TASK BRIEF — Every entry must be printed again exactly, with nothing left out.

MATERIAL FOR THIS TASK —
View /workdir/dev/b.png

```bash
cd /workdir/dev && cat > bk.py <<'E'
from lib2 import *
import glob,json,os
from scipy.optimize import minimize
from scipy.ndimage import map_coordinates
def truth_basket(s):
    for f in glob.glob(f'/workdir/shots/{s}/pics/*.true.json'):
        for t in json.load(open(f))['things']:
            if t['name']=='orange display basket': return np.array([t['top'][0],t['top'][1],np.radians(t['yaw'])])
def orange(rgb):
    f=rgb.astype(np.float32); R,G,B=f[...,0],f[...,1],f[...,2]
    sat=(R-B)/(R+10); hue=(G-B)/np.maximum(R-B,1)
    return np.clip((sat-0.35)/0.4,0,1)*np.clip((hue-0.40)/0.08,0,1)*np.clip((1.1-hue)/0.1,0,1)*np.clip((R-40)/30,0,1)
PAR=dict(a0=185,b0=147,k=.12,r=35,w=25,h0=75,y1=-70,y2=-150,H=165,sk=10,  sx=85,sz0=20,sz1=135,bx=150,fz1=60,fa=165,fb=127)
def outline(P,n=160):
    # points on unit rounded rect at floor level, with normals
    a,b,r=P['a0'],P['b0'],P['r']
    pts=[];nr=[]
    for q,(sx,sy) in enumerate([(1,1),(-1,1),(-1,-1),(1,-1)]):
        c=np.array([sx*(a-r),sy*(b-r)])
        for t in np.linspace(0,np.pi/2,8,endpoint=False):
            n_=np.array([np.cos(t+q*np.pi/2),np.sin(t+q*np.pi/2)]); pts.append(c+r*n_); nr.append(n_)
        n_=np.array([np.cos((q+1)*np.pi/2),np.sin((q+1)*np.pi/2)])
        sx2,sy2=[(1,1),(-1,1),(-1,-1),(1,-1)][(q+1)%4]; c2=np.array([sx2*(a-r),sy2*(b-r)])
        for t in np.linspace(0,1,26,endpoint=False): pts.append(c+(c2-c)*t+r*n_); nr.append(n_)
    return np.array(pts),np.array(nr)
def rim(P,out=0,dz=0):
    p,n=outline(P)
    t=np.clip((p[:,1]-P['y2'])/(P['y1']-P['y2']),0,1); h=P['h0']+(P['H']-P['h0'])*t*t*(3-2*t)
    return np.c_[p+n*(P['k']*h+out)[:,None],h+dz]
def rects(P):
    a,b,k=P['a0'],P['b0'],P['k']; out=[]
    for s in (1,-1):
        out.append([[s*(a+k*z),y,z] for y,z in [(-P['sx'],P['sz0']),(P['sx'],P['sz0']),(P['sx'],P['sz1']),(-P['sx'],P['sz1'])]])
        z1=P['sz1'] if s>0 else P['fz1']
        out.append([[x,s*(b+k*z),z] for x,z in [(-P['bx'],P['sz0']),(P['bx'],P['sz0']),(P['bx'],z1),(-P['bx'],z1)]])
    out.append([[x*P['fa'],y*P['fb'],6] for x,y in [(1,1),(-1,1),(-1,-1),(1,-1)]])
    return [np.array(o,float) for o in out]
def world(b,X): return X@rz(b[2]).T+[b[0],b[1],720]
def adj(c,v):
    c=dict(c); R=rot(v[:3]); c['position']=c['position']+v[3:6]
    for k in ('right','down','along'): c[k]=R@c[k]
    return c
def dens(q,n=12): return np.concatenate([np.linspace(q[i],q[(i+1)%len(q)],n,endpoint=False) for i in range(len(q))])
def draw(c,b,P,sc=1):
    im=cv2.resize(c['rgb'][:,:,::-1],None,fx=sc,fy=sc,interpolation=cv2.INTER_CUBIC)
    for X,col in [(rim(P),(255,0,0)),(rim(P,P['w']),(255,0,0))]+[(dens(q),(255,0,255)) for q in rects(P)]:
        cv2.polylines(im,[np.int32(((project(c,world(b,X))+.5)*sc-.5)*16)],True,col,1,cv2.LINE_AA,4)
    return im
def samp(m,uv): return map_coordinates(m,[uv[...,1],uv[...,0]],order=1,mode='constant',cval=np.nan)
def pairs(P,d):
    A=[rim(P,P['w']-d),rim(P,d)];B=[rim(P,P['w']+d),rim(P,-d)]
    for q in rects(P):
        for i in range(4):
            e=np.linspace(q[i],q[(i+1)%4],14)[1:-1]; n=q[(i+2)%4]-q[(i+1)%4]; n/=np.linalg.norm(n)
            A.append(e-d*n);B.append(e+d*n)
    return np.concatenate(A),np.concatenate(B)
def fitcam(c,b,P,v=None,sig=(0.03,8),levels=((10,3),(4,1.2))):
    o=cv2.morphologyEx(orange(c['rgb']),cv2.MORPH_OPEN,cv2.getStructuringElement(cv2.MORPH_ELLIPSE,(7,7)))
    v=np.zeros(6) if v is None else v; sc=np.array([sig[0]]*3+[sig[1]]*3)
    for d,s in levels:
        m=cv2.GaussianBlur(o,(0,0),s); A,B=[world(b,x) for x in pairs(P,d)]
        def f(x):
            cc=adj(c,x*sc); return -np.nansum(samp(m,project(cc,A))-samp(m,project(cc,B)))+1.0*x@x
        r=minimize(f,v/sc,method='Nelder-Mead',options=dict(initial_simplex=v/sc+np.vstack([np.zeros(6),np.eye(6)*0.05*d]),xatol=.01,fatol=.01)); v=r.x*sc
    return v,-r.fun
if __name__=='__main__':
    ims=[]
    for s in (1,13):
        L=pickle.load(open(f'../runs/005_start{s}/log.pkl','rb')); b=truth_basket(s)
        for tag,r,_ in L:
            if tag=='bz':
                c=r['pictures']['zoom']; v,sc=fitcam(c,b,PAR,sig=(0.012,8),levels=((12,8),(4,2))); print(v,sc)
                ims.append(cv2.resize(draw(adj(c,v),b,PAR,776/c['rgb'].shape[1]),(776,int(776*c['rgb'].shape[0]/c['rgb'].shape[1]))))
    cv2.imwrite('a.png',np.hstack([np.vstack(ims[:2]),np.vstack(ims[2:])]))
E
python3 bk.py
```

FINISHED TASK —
View /workdir/dev/b.png

```bash
cd /workdir/dev && cat > bk.py <<'E'
from lib2 import *
import glob,json,os
from scipy.optimize import minimize
from scipy.ndimage import map_coordinates
def truth_basket(s):
    for f in glob.glob(f'/workdir/shots/{s}/pics/*.true.json'):
        for t in json.load(open(f))['things']:
            if t['name']=='orange display basket': return np.array([t['top'][0],t['top'][1],np.radians(t['yaw'])])
def orange(rgb):
    f=rgb.astype(np.float32); R,G,B=f[...,0],f[...,1],f[...,2]
    sat=(R-B)/(R+10); hue=(G-B)/np.maximum(R-B,1)
    return np.clip((sat-0.35)/0.4,0,1)*np.clip((hue-0.40)/0.08,0,1)*np.clip((1.1-hue)/0.1,0,1)*np.clip((R-40)/30,0,1)
PAR=dict(a0=185,b0=147,k=.12,r=35,w=25,h0=75,y1=-70,y2=-150,H=165,sk=10,  sx=85,sz0=20,sz1=135,bx=150,fz1=60,fa=165,fb=127)
def outline(P,n=160):
    # points on unit rounded rect at floor level, with normals
    a,b,r=P['a0'],P['b0'],P['r']
    pts=[];nr=[]
    for q,(sx,sy) in enumerate([(1,1),(-1,1),(-1,-1),(1,-1)]):
        c=np.array([sx*(a-r),sy*(b-r)])
        for t in np.linspace(0,np.pi/2,8,endpoint=False):
            n_=np.array([np.cos(t+q*np.pi/2),np.sin(t+q*np.pi/2)]); pts.append(c+r*n_); nr.append(n_)
        n_=np.array([np.cos((q+1)*np.pi/2),np.sin((q+1)*np.pi/2)])
        sx2,sy2=[(1,1),(-1,1),(-1,-1),(1,-1)][(q+1)%4]; c2=np.array([sx2*(a-r),sy2*(b-r)])
        for t in np.linspace(0,1,26,endpoint=False): pts.append(c+(c2-c)*t+r*n_); nr.append(n_)
    return np.array(pts),np.array(nr)
def rim(P,out=0,dz=0):
    p,n=outline(P)
    t=np.clip((p[:,1]-P['y2'])/(P['y1']-P['y2']),0,1); h=P['h0']+(P['H']-P['h0'])*t*t*(3-2*t)
    return np.c_[p+n*(P['k']*h+out)[:,None],h+dz]
def rects(P):
    a,b,k=P['a0'],P['b0'],P['k']; out=[]
    for s in (1,-1):
        out.append([[s*(a+k*z),y,z] for y,z in [(-P['sx'],P['sz0']),(P['sx'],P['sz0']),(P['sx'],P['sz1']),(-P['sx'],P['sz1'])]])
        z1=P['sz1'] if s>0 else P['fz1']
        out.append([[x,s*(b+k*z),z] for x,z in [(-P['bx'],P['sz0']),(P['bx'],P['sz0']),(P['bx'],z1),(-P['bx'],z1)]])
    out.append([[x*P['fa'],y*P['fb'],6] for x,y in [(1,1),(-1,1),(-1,-1),(1,-1)]])
    return [np.array(o,float) for o in out]
def world(b,X): return X@rz(b[2]).T+[b[0],b[1],720]
def adj(c,v):
    c=dict(c); R=rot(v[:3]); c['position']=c['position']+v[3:6]
    for k in ('right','down','along'): c[k]=R@c[k]
    return c
def dens(q,n=12): return np.concatenate([np.linspace(q[i],q[(i+1)%len(q)],n,endpoint=False) for i in range(len(q))])
def draw(c,b,P,sc=1):
    im=cv2.resize(c['rgb'][:,:,::-1],None,fx=sc,fy=sc,interpolation=cv2.INTER_CUBIC)
    for X,col in [(rim(P),(255,0,0)),(rim(P,P['w']),(255,0,0))]+[(dens(q),(255,0,255)) for q in rects(P)]:
        cv2.polylines(im,[np.int32(((project(c,world(b,X))+.5)*sc-.5)*16)],True,col,1,cv2.LINE_AA,4)
    return im
def samp(m,uv): return map_coordinates(m,[uv[...,1],uv[...,0]],order=1,mode='constant',cval=np.nan)
def pairs(P,d):
    A=[rim(P,P['w']-d),rim(P,d)];B=[rim(P,P['w']+d),rim(P,-d)]
    for q in rects(P):
        for i in range(4):
            e=np.linspace(q[i],q[(i+1)%4],14)[1:-1]; n=q[(i+2)%4]-q[(i+1)%4]; n/=np.linalg.norm(n)
            A.append(e-d*n);B.append(e+d*n)
    return np.concatenate(A),np.concatenate(B)
def fitcam(c,b,P,v=None,sig=(0.03,8),levels=((10,3),(4,1.2))):
    o=cv2.morphologyEx(orange(c['rgb']),cv2.MORPH_OPEN,cv2.getStructuringElement(cv2.MORPH_ELLIPSE,(7,7)))
    v=np.zeros(6) if v is None else v; sc=np.array([sig[0]]*3+[sig[1]]*3)
    for d,s in levels:
        m=cv2.GaussianBlur(o,(0,0),s); A,B=[world(b,x) for x in pairs(P,d)]
        def f(x):
            cc=adj(c,x*sc); return -np.nansum(samp(m,project(cc,A))-samp(m,project(cc,B)))+1.0*x@x
        r=minimize(f,v/sc,method='Nelder-Mead',options=dict(initial_simplex=v/sc+np.vstack([np.zeros(6),np.eye(6)*0.05*d]),xatol=.01,fatol=.01)); v=r.x*sc
    return v,-r.fun
if __name__=='__main__':
    ims=[]
    for s in (1,13):
        L=pickle.load(open(f'../runs/005_start{s}/log.pkl','rb')); b=truth_basket(s)
        for tag,r,_ in L:
            if tag=='bz':
                c=r['pictures']['zoom']; v,sc=fitcam(c,b,PAR,sig=(0.012,8),levels=((12,8),(4,2))); print(v,sc)
                ims.append(cv2.resize(draw(adj(c,v),b,PAR,776/c['rgb'].shape[1]),(776,int(776*c['rgb'].shape[0]/c['rgb'].shape[1]))))
    cv2.imwrite('a.png',np.hstack([np.vstack(ims[:2]),np.vstack(ims[2:])]))
E
python3 bk.py
```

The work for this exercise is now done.